The human heart is an amazing hydraulic pump that pushes a non-Newtonian fluid in a system of non-rigid vessels millions of times over the course of a lifetime. The mechanic work of this pump is finely regulated by a complex electrical structure that operates with sophisticated feedback systems. These latter are equipped with peripheral sensors and central and peripheral effectors, in order to ensure that the blood flow to all the body systems is sufficient to satisfy the various basic metabolic needs of life, and to supply of adequate energy necessary for the completion of any external work.
The muscle activity required by physical exercise, which goes from simply get up from a chair in an elder to preserve the autonomy at home, to the performance of an ultra-marathon runner, finalized to complete a race against extreme environmental conditions, represents the most important physiologic stress for the heart. To cope with the exercise challenge, the cardiovascular system must be therefore able to adapt its performance ranging from a minimum activation level to the capacity of supporting for long time the maximum cardiac output. Amazingly, the physical work required by the exercise to the heart can be done in a cardiovascular continuum of performance that goes from the diseased heart (as in heart failure and primarily cardiac diseases) to the trained heart of the elite athlete.

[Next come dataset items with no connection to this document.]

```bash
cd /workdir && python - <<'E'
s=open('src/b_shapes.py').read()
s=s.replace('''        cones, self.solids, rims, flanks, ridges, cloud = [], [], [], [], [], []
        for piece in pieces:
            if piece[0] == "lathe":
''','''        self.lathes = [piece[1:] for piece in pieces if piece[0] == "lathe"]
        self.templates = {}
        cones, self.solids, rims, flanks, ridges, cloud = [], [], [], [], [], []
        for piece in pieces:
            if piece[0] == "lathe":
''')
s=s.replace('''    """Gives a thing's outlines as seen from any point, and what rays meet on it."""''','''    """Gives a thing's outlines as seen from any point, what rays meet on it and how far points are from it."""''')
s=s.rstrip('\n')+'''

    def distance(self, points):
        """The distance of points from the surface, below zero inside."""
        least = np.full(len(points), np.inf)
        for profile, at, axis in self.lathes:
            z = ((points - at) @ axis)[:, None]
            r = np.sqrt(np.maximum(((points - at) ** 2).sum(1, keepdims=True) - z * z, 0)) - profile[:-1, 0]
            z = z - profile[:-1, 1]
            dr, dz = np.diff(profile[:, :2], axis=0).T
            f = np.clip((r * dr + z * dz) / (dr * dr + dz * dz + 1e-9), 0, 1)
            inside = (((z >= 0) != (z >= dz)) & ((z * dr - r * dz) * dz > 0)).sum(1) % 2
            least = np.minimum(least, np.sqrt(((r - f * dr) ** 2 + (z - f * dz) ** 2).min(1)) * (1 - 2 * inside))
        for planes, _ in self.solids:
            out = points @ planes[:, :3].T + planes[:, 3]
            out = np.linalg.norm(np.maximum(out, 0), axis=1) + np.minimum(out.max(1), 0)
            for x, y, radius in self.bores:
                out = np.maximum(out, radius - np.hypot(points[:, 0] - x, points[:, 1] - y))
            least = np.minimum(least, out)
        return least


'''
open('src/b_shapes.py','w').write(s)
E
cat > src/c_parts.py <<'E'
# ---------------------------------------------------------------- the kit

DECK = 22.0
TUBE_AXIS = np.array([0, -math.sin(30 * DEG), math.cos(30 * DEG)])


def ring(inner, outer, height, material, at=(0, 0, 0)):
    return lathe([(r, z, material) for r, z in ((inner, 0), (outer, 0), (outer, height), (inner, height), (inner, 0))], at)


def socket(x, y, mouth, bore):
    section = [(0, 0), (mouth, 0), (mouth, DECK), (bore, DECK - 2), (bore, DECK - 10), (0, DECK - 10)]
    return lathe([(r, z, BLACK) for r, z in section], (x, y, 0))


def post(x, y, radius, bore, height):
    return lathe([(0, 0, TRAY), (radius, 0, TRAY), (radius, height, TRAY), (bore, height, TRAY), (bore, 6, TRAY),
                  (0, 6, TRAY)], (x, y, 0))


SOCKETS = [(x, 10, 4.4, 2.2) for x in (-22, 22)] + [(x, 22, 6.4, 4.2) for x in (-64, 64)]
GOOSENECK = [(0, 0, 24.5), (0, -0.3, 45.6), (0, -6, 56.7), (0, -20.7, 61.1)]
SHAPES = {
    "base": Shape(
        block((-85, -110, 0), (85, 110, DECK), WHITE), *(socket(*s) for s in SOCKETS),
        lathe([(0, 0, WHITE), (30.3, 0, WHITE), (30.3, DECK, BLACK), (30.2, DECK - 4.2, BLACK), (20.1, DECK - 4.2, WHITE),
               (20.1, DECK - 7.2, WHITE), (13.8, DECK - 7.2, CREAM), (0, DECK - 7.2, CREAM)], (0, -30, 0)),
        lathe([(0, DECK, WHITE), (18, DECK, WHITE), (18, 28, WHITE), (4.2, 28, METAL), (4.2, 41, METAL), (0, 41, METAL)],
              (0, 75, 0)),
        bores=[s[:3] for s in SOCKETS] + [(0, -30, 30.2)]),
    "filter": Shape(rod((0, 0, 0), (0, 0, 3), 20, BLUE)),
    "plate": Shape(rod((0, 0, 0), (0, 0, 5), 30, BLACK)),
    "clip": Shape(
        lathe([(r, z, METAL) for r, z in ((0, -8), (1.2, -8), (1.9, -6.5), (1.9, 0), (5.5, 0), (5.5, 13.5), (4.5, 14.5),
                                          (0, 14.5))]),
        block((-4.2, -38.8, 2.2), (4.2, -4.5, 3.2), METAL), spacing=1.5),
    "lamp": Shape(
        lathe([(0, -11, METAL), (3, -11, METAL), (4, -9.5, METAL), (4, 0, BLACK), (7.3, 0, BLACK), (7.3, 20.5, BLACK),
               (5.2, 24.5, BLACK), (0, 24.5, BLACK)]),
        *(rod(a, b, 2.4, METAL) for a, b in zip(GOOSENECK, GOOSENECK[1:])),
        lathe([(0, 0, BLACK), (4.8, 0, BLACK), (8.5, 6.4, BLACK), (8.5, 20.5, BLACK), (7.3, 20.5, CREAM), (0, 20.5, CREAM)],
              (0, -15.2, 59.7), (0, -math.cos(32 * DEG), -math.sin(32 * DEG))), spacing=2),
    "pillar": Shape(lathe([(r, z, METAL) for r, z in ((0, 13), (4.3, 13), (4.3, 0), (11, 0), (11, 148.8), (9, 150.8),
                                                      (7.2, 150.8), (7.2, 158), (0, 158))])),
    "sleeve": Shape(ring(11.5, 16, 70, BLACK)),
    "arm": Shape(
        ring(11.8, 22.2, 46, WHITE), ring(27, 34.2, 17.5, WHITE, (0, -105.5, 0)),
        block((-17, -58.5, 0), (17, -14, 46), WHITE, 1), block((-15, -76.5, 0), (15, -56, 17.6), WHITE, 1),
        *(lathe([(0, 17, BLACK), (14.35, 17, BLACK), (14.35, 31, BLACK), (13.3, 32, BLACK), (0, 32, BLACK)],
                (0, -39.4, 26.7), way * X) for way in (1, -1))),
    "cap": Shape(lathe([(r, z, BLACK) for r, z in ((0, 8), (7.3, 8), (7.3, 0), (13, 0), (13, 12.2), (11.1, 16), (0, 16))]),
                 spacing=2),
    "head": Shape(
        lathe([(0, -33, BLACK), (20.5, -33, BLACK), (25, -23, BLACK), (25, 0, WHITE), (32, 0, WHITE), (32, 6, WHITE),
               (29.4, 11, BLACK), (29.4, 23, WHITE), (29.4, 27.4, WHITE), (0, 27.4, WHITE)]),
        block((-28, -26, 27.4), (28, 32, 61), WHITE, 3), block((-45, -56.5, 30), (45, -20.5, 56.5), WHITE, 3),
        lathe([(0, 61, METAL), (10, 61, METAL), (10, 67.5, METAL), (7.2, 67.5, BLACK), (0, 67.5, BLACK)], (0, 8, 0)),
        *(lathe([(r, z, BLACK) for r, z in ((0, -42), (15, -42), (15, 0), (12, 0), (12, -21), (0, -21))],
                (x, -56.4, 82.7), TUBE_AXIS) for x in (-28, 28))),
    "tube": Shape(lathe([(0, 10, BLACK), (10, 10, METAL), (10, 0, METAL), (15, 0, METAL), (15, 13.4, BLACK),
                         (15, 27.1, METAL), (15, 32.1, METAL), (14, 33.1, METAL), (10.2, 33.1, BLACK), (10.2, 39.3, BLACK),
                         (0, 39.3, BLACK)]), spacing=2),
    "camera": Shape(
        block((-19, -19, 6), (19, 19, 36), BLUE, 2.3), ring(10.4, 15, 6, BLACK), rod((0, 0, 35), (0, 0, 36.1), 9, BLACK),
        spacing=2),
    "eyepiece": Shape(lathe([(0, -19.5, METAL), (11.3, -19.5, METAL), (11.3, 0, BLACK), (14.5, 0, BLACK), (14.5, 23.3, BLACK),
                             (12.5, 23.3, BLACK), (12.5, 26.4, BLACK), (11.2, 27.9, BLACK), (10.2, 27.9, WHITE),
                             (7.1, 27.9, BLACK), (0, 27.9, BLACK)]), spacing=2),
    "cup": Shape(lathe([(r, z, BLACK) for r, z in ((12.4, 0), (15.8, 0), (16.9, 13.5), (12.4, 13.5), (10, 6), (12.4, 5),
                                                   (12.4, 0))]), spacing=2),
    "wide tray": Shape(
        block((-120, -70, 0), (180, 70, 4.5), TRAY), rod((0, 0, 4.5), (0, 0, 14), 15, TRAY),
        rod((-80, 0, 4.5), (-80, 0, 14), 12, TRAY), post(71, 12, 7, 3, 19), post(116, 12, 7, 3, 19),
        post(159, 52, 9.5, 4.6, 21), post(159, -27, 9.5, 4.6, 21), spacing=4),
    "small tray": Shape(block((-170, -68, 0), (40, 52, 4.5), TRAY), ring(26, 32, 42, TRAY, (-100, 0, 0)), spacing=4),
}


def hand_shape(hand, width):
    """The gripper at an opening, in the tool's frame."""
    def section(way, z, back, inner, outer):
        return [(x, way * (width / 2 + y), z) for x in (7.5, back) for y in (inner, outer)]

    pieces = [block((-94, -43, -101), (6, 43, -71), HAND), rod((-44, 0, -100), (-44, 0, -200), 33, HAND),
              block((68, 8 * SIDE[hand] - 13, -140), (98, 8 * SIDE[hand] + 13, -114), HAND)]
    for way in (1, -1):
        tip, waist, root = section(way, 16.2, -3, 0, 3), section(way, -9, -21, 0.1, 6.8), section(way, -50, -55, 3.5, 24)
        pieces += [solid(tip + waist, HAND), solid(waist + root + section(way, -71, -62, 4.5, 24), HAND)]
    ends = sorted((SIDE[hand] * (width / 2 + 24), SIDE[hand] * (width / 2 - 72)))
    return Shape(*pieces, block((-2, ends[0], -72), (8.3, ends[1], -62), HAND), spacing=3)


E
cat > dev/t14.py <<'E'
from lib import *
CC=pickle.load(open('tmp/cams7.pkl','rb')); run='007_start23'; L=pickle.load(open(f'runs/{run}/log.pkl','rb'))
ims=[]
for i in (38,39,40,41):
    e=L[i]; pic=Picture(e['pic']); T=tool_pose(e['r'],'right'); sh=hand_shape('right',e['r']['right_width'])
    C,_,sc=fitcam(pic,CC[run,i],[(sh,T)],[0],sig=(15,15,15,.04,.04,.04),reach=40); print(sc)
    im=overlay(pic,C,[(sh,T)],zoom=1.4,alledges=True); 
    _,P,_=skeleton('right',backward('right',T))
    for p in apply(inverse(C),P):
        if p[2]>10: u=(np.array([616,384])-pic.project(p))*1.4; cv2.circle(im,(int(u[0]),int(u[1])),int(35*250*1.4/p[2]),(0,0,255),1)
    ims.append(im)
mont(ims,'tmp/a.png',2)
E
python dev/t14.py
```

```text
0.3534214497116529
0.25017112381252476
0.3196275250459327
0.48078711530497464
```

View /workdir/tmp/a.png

The five articles reported in this dissertation are linked by an important fil rouge: the ability of the cardiovascular system to cope with extreme conditions, in which the exceptional nature of the stimulus is due to very different factors: for a pathology that directly compromises the heart's response to exercise, the light muscle movements necessary to move an electric-wheelchair can be very "demanding" for the cardiovascular system, while for the trained heart the physical activity requested in conditions of extreme environment underlines an adaptation ability near to the tolerable limits of human possibilities.

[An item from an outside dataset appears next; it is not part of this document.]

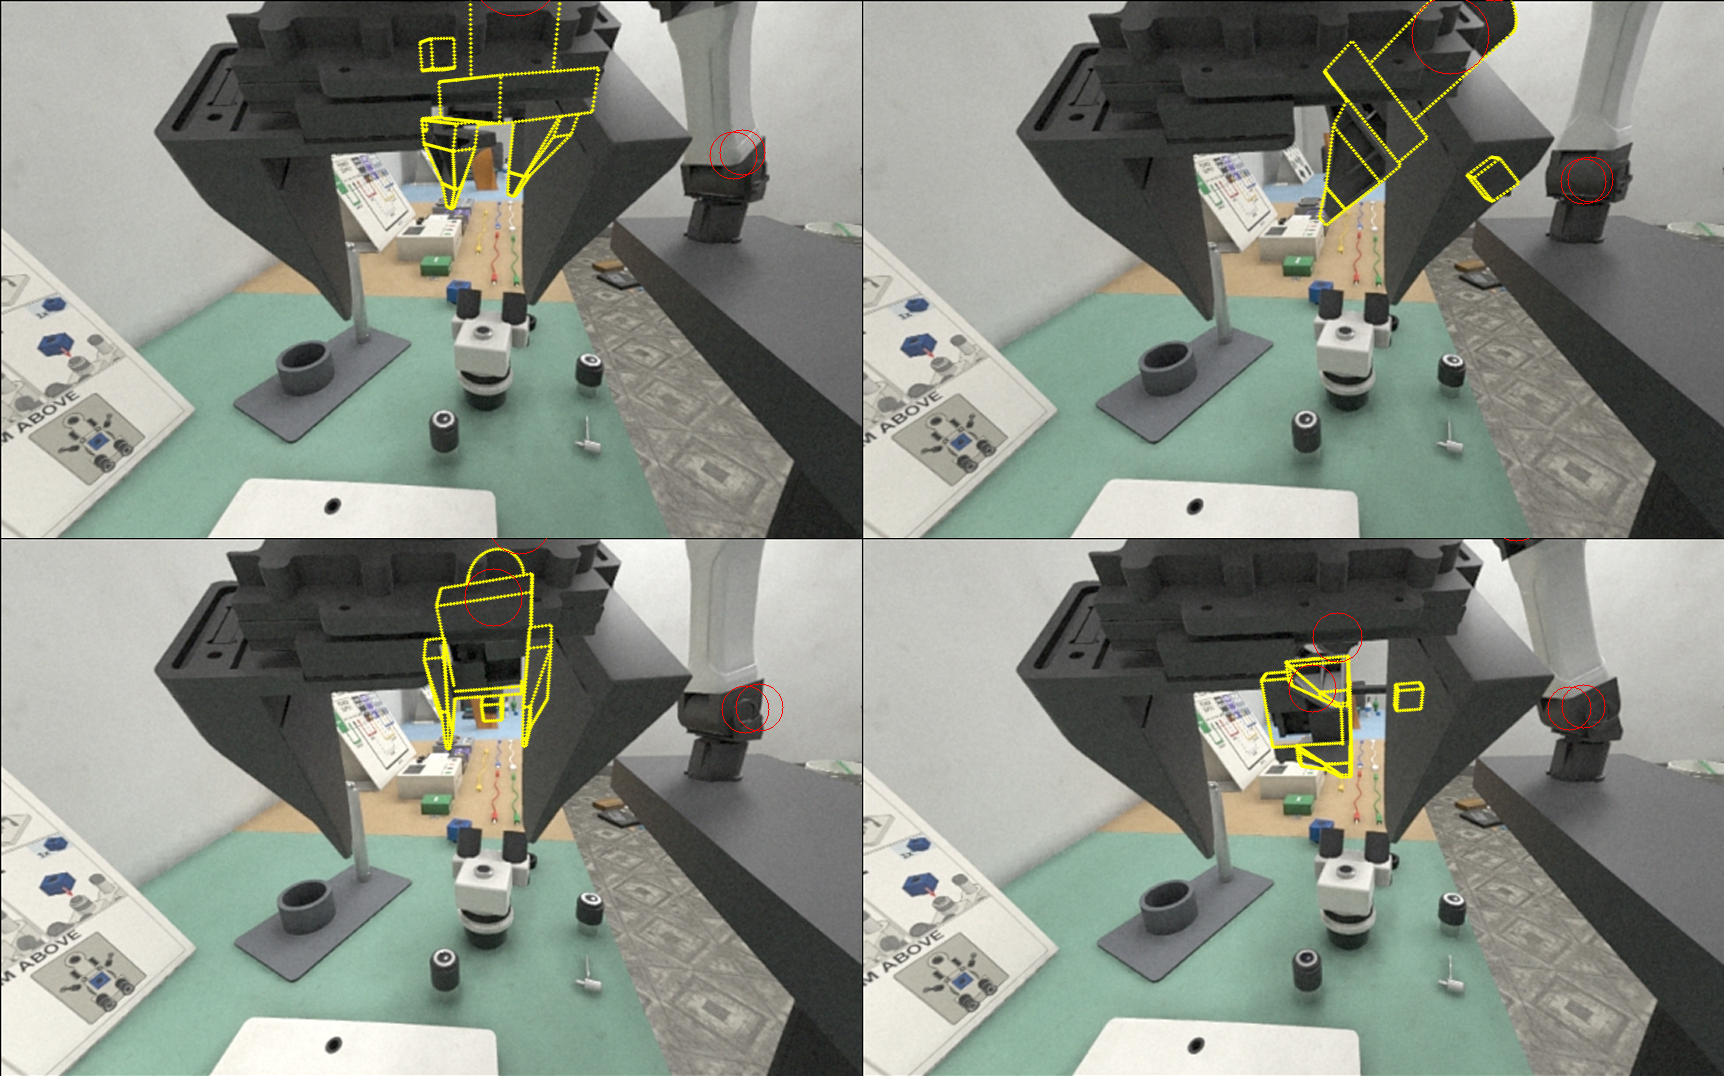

Throughout this continuum of cardiovascular performance of the human heart, the interaction between the environment (simple daily relation life, microgravity, extreme ambient conditions) and the cardiac response to exercise highlights very close links between the heart and the main control system of its mechanical action, the autonomic nervous system, which represents one of the most ancestral (and thereby important) parts of the entire nervous system.

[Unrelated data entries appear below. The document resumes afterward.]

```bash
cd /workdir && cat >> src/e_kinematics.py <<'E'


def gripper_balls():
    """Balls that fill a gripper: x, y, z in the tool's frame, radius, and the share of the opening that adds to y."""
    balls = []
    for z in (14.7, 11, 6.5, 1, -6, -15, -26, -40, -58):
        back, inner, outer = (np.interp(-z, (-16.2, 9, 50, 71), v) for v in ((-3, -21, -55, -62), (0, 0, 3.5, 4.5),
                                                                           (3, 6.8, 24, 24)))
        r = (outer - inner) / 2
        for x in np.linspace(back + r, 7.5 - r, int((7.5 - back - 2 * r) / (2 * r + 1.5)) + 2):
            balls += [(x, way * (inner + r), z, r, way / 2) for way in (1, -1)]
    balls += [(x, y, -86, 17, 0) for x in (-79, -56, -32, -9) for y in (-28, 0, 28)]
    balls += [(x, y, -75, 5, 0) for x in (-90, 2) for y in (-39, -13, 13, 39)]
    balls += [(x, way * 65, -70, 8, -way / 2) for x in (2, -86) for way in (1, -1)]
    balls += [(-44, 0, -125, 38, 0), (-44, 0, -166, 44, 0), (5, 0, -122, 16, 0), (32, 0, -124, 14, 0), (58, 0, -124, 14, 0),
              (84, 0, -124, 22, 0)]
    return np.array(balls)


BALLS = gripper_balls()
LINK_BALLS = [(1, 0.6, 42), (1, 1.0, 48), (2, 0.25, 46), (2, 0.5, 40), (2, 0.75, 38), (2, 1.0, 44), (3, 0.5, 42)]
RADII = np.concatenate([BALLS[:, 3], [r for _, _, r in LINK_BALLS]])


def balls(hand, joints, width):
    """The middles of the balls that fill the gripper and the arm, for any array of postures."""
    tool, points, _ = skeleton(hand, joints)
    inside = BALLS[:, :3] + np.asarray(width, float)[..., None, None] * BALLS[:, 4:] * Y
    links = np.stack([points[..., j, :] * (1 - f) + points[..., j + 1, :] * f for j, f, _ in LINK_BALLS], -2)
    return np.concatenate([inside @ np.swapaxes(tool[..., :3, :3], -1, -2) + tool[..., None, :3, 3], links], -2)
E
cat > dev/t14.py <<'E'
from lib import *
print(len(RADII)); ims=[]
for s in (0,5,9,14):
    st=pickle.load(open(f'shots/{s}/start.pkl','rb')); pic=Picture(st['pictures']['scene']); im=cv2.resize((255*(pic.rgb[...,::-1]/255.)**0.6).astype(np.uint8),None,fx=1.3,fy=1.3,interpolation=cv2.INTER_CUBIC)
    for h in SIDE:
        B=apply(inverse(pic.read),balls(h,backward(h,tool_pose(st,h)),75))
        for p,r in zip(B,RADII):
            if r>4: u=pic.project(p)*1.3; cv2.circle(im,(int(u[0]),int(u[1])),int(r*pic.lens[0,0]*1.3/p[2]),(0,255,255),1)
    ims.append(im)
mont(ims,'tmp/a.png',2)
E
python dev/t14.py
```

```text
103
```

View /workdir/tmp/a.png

In all the conditions in which the cardiac performance was studied in these five articles, it was important to be able to measure as directly and simultaneously as possible both, the cardiac internal load during exercise and the efficiency of its main neural control factors. In these papers it is shown how, despite the extreme variability of environmental stimuli and the stressful factors that influence the cardiovascular system, HR and HRV represent two adequate tools for synchronously assessing cardiac performance on the one hand and the efficiency of his autonomic control during physical exercise on the other. Furthermore, in some study conditions depicted in these articles, physical stress was also added to mental/psychologic stress: again, the HRV tool proved to be adequate in describing the heart's response to these types of non-muscular stress on the heart. If one considers that this monitoring system is absolutely non-invasive, that it can be analyzed starting from a single biological signal (the electrical activity of the heart), that it easy to use, that does not require sophisticated and expensive instruments, its usefulness in evaluating the adaptability of the heart, both pathological and trained, to the continuous "challenges" that the cardiovascular system has to face is clear.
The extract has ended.